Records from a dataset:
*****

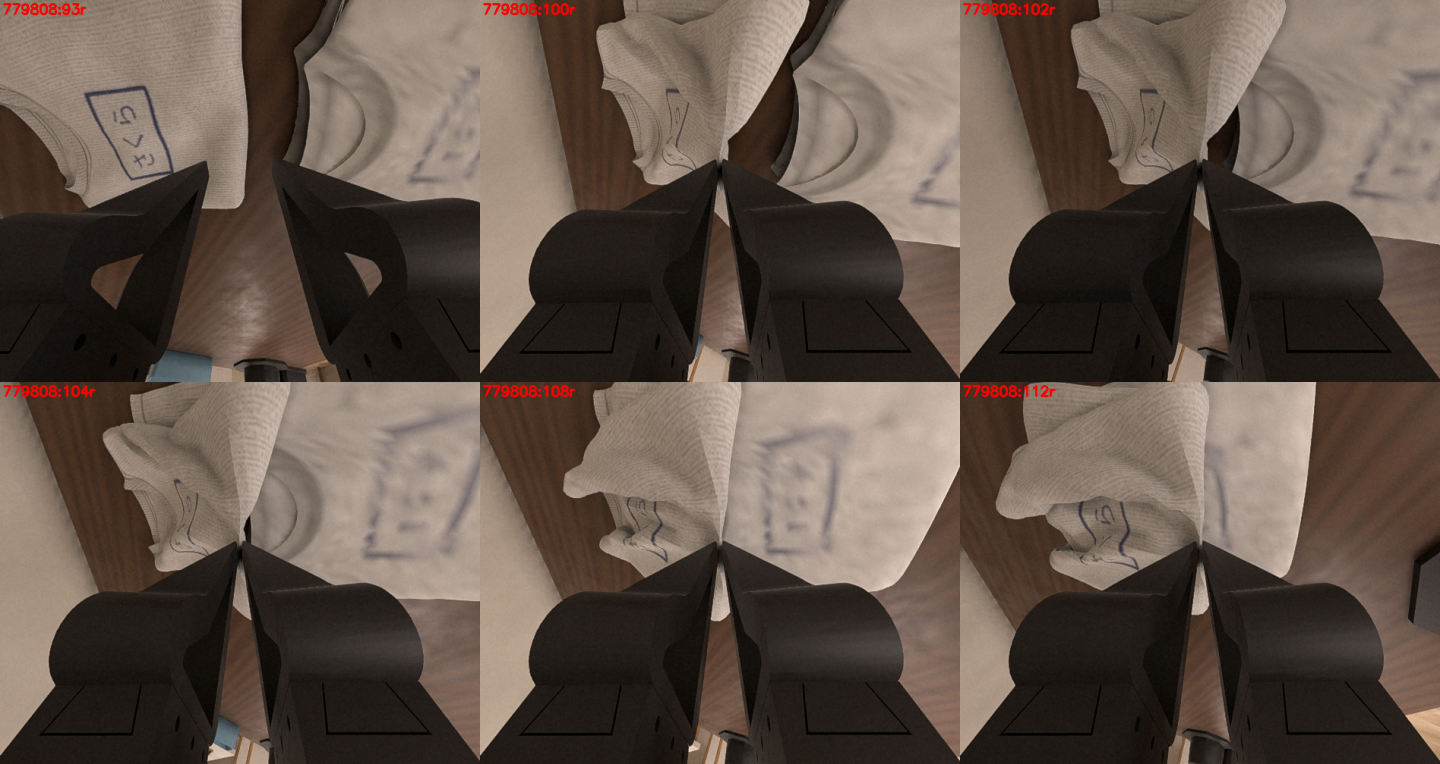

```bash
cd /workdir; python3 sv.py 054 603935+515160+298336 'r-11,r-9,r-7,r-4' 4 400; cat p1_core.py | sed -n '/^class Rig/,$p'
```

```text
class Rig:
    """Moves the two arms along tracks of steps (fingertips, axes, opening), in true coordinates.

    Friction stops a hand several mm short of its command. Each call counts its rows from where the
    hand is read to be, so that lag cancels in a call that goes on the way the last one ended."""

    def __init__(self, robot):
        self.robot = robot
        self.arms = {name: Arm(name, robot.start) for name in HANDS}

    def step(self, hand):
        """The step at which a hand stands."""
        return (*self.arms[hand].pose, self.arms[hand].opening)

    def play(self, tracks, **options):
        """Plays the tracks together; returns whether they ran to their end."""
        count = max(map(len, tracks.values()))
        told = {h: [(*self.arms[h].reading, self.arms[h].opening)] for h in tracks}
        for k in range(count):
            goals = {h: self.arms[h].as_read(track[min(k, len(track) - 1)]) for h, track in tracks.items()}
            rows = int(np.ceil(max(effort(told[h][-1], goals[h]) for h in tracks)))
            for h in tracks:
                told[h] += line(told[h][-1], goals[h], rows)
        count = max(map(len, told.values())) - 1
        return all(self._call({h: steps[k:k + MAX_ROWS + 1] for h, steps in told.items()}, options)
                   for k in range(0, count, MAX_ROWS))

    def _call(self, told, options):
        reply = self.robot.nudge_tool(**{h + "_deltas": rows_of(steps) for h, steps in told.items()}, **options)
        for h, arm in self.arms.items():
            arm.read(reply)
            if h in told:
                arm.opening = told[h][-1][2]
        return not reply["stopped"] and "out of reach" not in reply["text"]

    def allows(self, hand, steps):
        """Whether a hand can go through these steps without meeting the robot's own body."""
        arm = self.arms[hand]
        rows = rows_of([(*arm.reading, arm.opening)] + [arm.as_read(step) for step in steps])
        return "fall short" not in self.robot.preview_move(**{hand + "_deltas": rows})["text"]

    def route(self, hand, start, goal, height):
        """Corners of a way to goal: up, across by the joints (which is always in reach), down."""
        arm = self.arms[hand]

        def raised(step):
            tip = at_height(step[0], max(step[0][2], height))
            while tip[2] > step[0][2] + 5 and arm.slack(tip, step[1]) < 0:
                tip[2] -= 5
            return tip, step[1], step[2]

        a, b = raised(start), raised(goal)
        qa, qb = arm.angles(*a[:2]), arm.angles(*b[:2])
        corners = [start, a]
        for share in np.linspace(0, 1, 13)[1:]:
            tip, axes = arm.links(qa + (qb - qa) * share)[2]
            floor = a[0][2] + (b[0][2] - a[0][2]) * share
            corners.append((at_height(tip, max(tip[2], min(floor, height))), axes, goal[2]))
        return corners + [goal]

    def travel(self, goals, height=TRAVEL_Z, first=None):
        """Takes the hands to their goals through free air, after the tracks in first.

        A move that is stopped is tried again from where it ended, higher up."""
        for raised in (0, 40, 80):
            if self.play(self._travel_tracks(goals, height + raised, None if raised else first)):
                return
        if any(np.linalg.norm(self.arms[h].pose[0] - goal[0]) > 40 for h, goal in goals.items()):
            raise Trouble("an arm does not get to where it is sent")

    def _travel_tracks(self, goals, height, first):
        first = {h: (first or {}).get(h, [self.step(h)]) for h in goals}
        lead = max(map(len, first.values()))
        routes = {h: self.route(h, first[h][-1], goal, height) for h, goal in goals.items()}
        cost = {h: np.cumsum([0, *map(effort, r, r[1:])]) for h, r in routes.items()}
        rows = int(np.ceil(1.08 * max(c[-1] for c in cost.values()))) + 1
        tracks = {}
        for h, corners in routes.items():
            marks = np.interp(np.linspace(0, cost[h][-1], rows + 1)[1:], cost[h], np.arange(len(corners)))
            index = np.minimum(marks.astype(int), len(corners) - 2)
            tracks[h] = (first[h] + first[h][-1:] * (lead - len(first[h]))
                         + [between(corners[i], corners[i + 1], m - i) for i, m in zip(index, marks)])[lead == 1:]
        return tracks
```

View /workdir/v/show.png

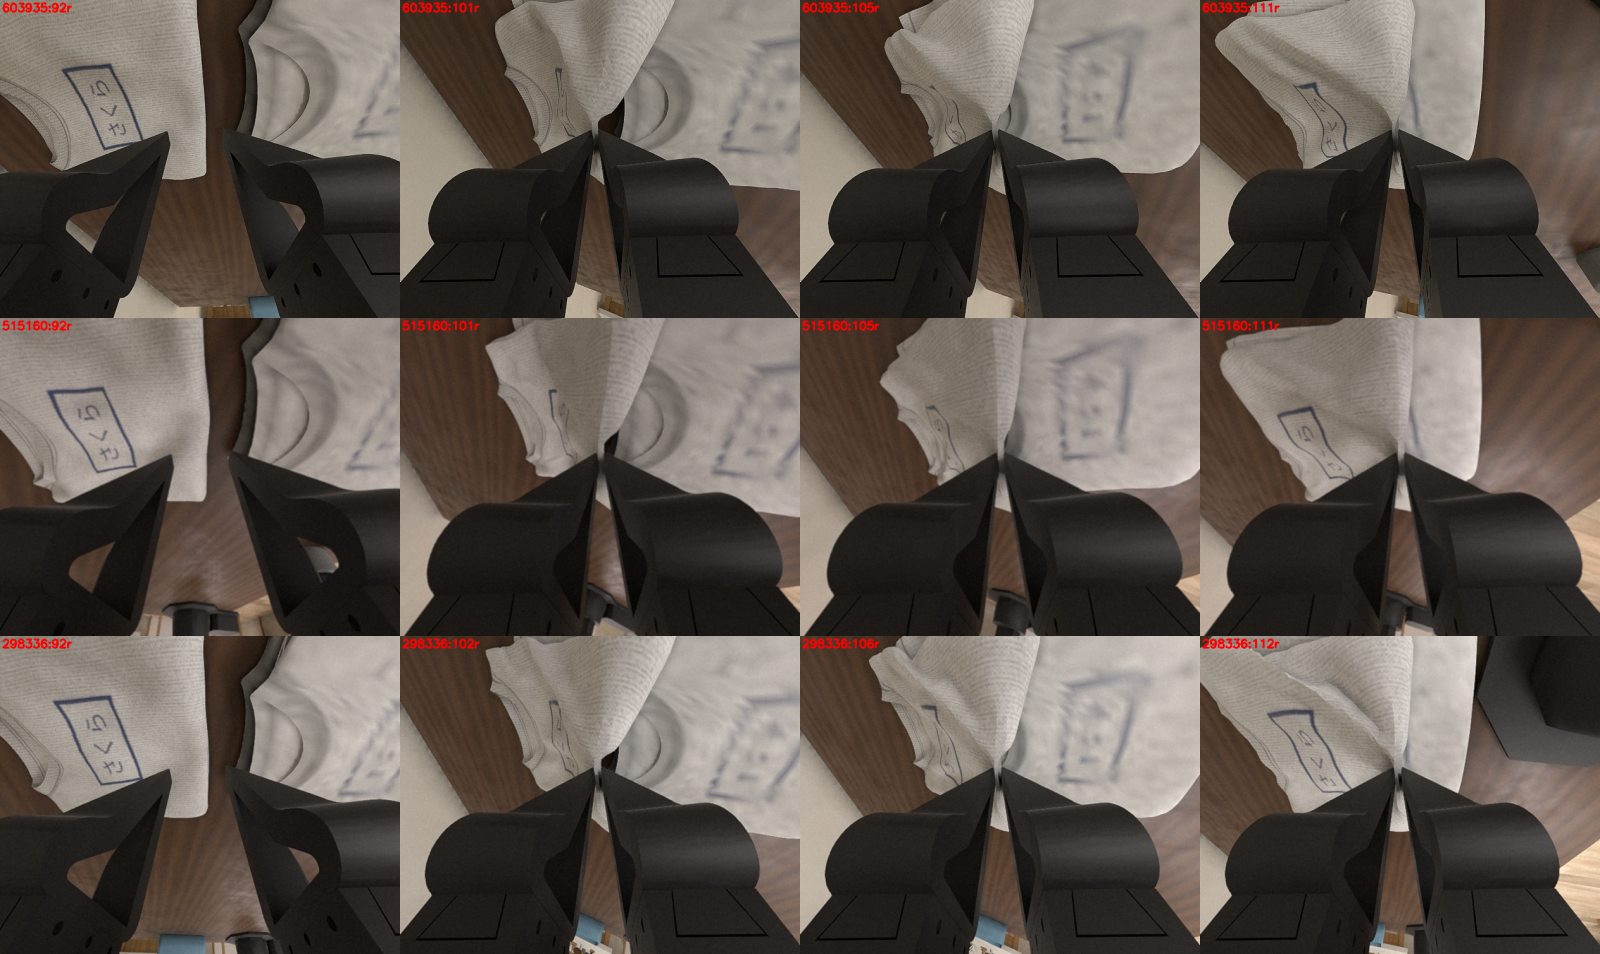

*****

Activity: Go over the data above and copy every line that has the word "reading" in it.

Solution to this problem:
        told = {h: [(*self.arms[h].reading, self.arms[h].opening)] for h in tracks}
        rows = rows_of([(*arm.reading, arm.opening)] + [arm.as_read(step) for step in steps])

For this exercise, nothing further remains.